PHENOMENALITY: *uncanny*
MYTHICITY: *fair*
FRYEAN MYTHOS: *adventure*
CAMPBELLIAN FUNCTION: *sociological*
A blog devoted to sorting out the phenomenology of film.
PHENOMENALITY: *uncanny*
PHENOMENALITY: *marvelous*
PHENOMENALITY: *uncanny*
PHENOMENALITY: *marvelous*
Though I reread Ray Bradbury's book before re-screening Francois Truffaut's adaptation, I won't address most of the alterations. A few served to prune unnecessary excrescences like the Mechanical Hound. Others were more puzzling, like the director deciding that the two women in the life of rebellious protagonist Guy Montag (Oskar Werner) -- his near-catatonic wife and the young teacher who inspires Guy to investigate the forbidden activity of reading-- would both be played by Julie Christie. I thought this created the expectation that the teacher-character was going to be the wife's romantic replacement, when in truth Truffaut's film is almost as unconcerned with Eros as Bradbury's novel.
The most important difference is that, whereas Bradbury accurately said that 451 was the story of a man's romance with the world of reading, I don't think Truffaut captures much of RB's passion for books. I know nothing about how the 451 film came about or why Truffaut wanted/consented to take on the project. But what I see on the screen is Truffaut using RB's projection of book-burning fears as an excuse for a lot of arty futuristic visions.
In the prose 451 one of RB's main complaints is that future-humans have sacrificed their sense of an existential connection to the complexity of life-- what Bradbury calls "texture"-- by becoming over-fascinated with beguiling, superficial images. This critique works tolerably well when one is immersed in the texture of prose, but not so well when one watches a movie. For that reason, I felt Truffaut was less invested in the repressiveness of the book-burning firemen, and more with the hallucinatory entertainments in which Guy's wife Linda loses herself. Similarly, Truffaut wrote original scenes showing the scholastic experiences of Clarisse-- who's not a teacher of any kind in the book-- and working in scenes of her child-students, when the book lacks any significant children. Possibly Truffaut, who gained fame for a coming-of-age film, THE 400 BLOWS, just had a yen to show what education would look like a learning-bereft culture-- though if so, he didn't bring much to the table. Probably the only sequence in the film that cineastes cherish is the conclusion, wherein Guy finds his way to a colony of "book people," who show their dedication to the printed word by becoming living records of literature.
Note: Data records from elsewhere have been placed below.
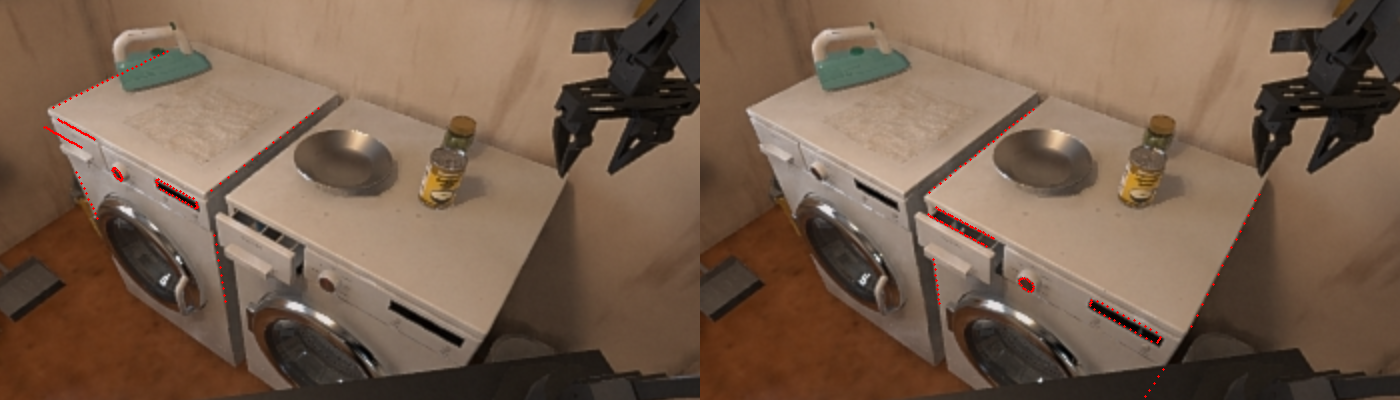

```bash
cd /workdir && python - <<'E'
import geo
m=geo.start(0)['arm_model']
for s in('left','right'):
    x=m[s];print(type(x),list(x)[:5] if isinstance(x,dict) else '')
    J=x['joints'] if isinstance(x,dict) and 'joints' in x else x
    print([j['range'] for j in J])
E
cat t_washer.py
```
The book FAHRENHEIT 451 earned great regard with what I would call "elitist critics," those who validate fiction only when it puts forth some utilitarian intellectual proposition. 451 the movie does not quite so beloved by the intellectually arid, though it is one of the first commercial films within the SF-genre that ought to be deemed "elitist art." Perhaps the Truffaut work, with its roots in ironic storytelling, loses something even for those readers, as soon as it's contrasted with the immense passion within Bradbury's sci-fi drama.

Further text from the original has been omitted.